American college basketball season

The 2013–14 Oakland Golden Grizzlies men's basketball team represented Oakland University during the 2013–14 NCAA Division I men's basketball season. The Golden Grizzlies, led by 30th year head coach Greg Kampe, played their home games at the Athletics Center O'rena and were first-year members of the Horizon League.

The 2013–14 season was the first for Oakland in the Horizon League. Previously, Oakland was a 15-year member of The Summit League where they won three regular season championships and three conference tournament championships. Their overall Summit League conference record was 155–89.
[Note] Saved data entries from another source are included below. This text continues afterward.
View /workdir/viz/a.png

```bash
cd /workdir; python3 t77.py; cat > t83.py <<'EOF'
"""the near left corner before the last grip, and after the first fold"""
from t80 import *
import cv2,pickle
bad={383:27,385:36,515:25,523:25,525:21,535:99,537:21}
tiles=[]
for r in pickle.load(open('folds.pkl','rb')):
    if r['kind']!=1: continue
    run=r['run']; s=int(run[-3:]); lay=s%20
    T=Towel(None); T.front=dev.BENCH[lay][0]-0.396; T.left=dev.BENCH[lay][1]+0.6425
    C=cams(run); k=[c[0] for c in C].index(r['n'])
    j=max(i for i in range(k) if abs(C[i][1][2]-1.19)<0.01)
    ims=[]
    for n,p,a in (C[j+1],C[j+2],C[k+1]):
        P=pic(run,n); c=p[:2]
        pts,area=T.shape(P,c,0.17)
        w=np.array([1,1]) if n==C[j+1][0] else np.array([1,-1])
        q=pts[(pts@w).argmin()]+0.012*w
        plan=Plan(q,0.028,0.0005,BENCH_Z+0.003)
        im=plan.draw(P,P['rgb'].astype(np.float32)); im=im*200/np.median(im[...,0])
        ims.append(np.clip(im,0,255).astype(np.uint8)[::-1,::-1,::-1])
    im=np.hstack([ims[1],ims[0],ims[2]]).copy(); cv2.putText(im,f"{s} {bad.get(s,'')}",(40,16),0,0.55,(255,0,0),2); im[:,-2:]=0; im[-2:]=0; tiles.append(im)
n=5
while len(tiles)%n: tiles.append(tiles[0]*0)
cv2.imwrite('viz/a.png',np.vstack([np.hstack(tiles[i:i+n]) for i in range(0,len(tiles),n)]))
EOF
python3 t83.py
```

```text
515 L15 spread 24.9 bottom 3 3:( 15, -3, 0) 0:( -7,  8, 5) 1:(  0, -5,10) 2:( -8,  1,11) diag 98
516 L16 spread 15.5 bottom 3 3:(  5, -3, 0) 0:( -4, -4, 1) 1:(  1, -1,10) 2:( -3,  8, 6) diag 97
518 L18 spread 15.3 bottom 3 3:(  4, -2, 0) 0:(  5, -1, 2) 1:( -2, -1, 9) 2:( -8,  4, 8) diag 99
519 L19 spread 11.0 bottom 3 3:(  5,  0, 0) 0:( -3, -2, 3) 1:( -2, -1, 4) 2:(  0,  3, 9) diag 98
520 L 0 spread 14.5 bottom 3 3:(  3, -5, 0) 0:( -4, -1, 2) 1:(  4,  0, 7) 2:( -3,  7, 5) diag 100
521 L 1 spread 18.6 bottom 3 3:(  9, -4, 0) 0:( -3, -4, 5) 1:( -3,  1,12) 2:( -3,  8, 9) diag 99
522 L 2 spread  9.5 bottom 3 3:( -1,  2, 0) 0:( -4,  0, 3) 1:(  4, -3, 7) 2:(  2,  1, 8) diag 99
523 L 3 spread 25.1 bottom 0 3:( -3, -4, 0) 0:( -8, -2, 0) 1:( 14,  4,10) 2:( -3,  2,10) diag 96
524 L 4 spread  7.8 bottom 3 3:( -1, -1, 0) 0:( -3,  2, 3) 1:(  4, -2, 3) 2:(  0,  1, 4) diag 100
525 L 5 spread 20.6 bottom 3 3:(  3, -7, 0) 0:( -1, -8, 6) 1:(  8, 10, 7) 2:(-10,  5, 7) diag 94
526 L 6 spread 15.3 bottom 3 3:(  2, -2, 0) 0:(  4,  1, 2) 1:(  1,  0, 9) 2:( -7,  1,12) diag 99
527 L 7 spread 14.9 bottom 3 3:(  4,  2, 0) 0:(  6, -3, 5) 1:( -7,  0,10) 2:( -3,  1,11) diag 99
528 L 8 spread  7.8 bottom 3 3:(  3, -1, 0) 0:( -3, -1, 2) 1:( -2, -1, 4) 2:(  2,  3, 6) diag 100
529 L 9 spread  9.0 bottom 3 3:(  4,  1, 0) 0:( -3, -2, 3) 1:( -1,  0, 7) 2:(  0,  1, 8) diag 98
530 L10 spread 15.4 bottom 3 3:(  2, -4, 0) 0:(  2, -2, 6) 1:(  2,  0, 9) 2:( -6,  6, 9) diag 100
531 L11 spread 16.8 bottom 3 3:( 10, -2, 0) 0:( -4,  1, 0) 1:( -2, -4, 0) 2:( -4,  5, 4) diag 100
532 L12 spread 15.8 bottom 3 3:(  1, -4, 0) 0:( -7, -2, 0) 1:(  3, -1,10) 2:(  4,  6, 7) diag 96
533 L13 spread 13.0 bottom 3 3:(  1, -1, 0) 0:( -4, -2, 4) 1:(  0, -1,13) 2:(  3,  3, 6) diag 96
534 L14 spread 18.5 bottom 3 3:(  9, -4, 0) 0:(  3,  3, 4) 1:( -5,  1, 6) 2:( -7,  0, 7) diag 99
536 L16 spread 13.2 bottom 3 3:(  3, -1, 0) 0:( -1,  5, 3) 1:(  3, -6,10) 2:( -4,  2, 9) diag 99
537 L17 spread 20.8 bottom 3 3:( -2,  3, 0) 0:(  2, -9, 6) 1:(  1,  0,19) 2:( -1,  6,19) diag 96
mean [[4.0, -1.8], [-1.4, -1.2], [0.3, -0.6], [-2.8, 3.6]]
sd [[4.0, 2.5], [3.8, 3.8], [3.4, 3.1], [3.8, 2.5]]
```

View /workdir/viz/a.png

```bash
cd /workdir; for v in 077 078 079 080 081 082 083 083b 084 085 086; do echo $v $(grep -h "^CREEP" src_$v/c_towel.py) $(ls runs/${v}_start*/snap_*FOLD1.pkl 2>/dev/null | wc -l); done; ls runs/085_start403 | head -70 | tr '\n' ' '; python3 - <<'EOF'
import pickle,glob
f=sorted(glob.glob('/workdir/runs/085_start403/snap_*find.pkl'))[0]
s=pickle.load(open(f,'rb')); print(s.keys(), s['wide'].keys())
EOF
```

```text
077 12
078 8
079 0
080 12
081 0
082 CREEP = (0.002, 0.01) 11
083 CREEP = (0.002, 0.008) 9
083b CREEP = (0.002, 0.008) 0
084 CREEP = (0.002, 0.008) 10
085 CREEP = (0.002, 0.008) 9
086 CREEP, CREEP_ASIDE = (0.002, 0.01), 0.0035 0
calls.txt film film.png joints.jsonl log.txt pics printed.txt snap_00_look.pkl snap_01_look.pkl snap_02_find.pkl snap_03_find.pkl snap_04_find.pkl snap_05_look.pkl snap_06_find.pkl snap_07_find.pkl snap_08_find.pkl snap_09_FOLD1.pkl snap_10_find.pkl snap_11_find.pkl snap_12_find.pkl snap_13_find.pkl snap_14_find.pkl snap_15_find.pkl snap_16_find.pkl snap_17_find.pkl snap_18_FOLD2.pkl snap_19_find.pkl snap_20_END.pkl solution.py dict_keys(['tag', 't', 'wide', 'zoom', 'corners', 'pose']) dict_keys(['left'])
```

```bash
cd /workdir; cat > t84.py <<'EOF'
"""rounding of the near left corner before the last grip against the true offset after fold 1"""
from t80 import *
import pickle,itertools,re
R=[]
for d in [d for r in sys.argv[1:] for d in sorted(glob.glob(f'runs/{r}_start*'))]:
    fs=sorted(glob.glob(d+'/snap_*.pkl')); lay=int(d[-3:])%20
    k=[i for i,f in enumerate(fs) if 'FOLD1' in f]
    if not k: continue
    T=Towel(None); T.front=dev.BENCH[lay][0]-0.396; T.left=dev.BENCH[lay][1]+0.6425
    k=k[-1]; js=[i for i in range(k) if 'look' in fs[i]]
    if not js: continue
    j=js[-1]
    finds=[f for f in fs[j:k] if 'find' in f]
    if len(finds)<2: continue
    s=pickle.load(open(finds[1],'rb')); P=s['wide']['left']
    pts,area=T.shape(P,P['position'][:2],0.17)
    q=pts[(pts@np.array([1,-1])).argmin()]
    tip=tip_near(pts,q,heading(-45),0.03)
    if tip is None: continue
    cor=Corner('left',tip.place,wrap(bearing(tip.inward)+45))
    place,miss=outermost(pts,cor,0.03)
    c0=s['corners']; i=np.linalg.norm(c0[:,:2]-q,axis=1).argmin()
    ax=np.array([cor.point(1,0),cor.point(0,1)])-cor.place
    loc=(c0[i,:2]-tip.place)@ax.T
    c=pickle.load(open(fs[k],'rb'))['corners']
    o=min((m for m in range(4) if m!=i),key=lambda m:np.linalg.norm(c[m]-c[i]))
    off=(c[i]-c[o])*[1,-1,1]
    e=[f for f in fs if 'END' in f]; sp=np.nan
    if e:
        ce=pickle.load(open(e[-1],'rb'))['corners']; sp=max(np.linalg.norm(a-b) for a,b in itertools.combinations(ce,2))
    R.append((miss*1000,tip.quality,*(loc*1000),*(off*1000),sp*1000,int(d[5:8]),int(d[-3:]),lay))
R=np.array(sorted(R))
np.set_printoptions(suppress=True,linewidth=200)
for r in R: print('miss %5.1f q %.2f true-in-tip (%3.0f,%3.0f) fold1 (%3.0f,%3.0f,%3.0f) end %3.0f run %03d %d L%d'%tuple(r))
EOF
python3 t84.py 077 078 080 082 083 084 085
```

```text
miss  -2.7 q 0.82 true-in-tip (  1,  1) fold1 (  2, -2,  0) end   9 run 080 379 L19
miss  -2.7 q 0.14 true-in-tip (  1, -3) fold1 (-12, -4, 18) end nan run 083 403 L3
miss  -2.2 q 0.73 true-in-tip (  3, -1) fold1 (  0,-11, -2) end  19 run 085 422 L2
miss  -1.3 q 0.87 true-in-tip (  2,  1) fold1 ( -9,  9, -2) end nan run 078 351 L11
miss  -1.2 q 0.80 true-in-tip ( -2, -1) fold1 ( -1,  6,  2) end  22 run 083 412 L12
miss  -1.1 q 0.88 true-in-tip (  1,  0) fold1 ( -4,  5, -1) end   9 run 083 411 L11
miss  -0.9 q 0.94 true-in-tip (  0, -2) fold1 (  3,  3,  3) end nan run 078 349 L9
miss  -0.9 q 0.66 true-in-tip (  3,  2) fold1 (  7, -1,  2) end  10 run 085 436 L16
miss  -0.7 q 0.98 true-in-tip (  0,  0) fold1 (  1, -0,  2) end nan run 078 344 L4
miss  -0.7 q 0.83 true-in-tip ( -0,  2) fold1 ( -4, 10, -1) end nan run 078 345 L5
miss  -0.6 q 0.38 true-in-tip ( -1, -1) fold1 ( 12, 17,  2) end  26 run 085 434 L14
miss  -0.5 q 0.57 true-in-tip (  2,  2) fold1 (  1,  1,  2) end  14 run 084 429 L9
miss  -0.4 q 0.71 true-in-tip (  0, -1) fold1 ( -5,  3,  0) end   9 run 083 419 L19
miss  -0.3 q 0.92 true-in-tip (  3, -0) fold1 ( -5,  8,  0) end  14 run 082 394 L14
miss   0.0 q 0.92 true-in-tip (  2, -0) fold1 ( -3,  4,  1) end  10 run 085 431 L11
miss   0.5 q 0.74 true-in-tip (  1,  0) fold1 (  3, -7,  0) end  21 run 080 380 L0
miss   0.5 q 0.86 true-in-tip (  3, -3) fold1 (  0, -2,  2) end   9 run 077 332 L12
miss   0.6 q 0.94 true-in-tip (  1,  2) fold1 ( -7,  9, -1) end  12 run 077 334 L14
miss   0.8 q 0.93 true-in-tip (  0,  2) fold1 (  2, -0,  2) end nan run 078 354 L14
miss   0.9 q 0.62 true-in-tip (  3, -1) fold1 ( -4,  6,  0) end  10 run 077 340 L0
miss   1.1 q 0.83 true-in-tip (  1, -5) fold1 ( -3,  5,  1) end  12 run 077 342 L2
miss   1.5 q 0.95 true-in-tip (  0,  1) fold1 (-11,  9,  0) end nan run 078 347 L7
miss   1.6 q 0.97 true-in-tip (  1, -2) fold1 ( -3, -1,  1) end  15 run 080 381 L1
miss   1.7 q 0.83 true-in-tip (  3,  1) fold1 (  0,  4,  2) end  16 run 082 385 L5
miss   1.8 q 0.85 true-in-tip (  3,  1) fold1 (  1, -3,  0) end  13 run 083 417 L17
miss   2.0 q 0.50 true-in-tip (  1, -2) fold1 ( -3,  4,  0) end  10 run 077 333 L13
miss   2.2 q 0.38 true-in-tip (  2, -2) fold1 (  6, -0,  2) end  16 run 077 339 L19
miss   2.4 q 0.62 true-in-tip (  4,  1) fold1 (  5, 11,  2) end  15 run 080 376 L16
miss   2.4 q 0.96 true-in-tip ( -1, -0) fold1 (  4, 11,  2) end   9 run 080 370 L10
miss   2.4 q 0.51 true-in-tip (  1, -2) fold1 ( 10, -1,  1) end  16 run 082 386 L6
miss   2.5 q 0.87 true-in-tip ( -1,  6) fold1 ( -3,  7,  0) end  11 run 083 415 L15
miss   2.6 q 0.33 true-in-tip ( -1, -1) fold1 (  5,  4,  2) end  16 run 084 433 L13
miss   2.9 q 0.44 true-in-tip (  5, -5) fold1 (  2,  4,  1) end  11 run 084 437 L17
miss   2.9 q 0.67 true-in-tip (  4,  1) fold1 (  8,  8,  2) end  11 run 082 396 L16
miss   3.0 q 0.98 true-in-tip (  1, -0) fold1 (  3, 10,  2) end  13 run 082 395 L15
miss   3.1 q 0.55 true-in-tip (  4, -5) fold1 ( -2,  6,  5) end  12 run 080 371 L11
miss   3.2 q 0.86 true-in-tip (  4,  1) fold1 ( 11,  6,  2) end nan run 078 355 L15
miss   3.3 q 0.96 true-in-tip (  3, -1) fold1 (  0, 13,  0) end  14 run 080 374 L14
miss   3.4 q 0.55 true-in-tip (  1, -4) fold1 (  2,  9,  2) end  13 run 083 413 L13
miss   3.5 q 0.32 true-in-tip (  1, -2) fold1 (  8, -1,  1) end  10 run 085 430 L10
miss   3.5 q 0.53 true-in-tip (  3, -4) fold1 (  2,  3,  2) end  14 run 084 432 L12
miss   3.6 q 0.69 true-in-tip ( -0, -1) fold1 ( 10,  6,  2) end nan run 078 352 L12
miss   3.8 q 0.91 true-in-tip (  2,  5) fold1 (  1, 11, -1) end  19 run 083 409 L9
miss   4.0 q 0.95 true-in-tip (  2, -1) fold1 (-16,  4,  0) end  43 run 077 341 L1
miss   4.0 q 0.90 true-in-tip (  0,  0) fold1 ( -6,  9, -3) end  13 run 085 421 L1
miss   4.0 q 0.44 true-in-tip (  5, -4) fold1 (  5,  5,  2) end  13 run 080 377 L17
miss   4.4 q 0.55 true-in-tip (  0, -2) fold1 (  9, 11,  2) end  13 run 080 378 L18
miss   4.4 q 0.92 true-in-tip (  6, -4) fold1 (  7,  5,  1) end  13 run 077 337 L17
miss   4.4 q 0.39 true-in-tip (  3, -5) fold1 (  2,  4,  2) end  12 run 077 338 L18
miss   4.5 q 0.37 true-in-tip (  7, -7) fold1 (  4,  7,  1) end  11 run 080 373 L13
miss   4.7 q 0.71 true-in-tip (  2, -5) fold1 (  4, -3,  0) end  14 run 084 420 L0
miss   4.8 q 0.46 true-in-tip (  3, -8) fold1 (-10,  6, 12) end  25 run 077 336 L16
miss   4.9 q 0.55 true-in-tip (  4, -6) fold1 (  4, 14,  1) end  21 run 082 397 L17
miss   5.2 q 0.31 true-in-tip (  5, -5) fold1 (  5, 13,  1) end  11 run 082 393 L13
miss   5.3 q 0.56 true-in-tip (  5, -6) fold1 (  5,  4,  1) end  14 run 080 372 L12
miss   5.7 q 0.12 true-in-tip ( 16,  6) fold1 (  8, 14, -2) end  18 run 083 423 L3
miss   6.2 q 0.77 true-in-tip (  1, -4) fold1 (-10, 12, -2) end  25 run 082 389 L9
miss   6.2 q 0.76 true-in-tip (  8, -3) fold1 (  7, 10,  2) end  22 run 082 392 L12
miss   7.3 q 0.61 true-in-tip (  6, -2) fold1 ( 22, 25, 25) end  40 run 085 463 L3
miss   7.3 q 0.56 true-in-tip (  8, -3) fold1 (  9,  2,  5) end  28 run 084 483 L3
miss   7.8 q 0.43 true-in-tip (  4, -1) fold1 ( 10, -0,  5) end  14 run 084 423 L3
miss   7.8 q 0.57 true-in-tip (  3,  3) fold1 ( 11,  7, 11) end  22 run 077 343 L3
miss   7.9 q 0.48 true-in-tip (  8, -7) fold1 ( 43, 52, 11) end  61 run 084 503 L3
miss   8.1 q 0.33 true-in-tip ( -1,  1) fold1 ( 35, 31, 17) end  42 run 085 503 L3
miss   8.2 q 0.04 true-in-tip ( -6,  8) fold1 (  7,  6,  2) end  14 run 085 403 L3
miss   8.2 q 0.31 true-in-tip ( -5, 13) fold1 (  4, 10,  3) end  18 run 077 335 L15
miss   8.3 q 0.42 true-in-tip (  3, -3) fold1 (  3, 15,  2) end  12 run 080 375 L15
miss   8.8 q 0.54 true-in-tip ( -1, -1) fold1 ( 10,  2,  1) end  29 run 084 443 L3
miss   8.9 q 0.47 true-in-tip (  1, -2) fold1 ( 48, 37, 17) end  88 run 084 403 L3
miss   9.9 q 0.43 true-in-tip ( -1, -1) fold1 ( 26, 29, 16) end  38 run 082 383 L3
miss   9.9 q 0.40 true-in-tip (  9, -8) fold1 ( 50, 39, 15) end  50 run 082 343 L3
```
They finished the 2013–14 season 13–20, 7–9 in Horizon League play to finish in a tie for fifth place. They advanced to the second round of the Horizon League tournament where they lost to Wright State.

Senior shooting guard Travis Bader entered the season 100 three-point field goals behind JJ Redick for the NCAA career three-point field goal record. On February 2, 2014, Bader passed JJ Redick for the career NCAA Division I record for three-point FGs made. Five games later, Bader broke the record for the most career three-point FGs attempted.

==2013 recruiting class==
The Golden Grizzlies brought in three freshmen from high school detailed in the following table.

==Preseason==
Preseason poll
| School | Points |

| Green Bay (21) | 390 |
| Wright St. (22) | 389 |
| Cleveland St. (2) | 338 |
| Oakland (1) | 258 |
| Youngstown St. (1) | 219 |
| Valparaiso | 205 |
| UIC | 151 |
| Detroit | 141 |
| Milwaukee | 69 |
First place votes in parentheses.

Oakland was picked by coaches, media and sports information directors to finish fourth in their first season in the Horizon League. They received one vote for first place. Senior shooting guard Travis Bader was selected to the preseason first team. Bader entered the season 100 three-point field goals behind JJ Redick for the NCAA career three-point field goal record.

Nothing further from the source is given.